12/03/2020 recensione film di Alessandro Gamma

Bruce Willis è il protagonista di un remake inevitabilmente destinato a spaccare il pubblico per il modo in cui sceglie di affrontare argomenti spinosi come la vendetta privata e il piacere nel compierla

Sgombriamo subito il campo da ogni dubbio, qualora ce ne fosse davvero il bisogno e non fosse stata sufficiente a chiarire la situazione già la prima visione del primissimo trailer diffuso online di Il Giustiziere della Notte 2018 (Death Wish): con il controverso classico del 1974 diretto da Michael Winner, il film diretto da Eli Roth (Hostel) ha in comune grossomodo solo il titolo e il nome del protagonista.

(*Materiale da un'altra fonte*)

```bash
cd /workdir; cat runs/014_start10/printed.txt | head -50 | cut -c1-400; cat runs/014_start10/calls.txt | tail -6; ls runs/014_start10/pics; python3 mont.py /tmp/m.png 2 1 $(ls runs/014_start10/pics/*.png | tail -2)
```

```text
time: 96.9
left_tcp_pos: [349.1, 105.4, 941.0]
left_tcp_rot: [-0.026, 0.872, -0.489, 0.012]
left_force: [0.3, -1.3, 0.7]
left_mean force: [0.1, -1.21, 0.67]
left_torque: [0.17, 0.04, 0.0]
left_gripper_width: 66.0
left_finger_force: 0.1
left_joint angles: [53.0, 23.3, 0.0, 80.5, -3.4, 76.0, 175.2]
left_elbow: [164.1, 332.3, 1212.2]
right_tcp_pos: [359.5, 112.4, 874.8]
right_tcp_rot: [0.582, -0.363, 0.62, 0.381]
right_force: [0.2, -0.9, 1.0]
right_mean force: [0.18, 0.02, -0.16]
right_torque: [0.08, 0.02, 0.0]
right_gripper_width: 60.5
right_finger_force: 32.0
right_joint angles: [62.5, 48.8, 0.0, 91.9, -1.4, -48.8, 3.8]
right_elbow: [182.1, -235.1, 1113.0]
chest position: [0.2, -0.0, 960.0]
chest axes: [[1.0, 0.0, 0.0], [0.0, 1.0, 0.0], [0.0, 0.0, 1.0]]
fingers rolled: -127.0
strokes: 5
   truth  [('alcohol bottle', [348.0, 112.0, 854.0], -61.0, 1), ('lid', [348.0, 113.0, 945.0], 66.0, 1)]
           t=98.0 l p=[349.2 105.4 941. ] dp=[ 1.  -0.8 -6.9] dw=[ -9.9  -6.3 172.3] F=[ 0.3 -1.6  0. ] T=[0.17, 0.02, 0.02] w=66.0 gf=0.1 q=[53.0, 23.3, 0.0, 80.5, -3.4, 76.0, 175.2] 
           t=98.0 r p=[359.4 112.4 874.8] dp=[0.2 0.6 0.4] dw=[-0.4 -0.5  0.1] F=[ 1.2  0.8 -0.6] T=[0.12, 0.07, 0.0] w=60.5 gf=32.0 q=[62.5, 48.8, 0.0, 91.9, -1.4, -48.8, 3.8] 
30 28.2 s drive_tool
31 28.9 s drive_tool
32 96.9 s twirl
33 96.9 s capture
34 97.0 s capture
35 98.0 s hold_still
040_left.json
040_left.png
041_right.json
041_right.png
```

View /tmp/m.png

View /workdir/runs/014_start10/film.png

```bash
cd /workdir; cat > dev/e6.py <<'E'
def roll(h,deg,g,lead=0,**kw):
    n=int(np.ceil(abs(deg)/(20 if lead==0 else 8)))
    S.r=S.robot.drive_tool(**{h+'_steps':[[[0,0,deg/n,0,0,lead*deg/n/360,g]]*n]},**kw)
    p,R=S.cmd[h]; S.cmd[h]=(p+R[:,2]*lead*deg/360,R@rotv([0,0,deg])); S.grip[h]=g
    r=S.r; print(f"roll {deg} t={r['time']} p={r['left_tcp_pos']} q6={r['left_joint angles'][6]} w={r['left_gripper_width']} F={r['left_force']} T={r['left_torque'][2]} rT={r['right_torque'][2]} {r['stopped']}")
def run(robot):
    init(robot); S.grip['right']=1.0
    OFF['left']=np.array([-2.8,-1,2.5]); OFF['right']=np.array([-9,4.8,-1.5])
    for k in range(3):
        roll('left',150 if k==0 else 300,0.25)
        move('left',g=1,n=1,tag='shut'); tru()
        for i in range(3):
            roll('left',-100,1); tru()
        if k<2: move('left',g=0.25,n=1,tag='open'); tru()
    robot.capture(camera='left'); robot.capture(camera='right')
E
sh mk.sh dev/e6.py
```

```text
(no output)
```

L’ambientazione metropolitana si sposta da New York a Chicago (che un po’ è Montreal in realtà e che forse è un omaggio proprio al finale della pellicola originale), il protagonista è un chirurgo e non un ingegnere (e men che meno un obiettore di coscienza), la figlia non viene stuprata (o almeno non ci è dato saperlo, ma sarebbe curioso se avessero omesso questo dettaglio non da poco), non c’è più bisogno di andare fino a Tucson per imparare l’autodifesa (e l’offesa …), ma soprattutto, alla fine gli assassini vengono tutti presi e puniti. Un bel po’ di novità dunque.

La trama di fondo bene o male rimane ovviamente la stessa. Paul Kersey (Bruce Willis) è un chirurgo della pericolosissima e malfamata Chicago – degna della Detroit di RoboCop – che lavora sodo in un pronto soccorso, provando ogni giorno – e notte – a salvare la vita di qualsiasi paziente gli portino sul tavolo operatorio.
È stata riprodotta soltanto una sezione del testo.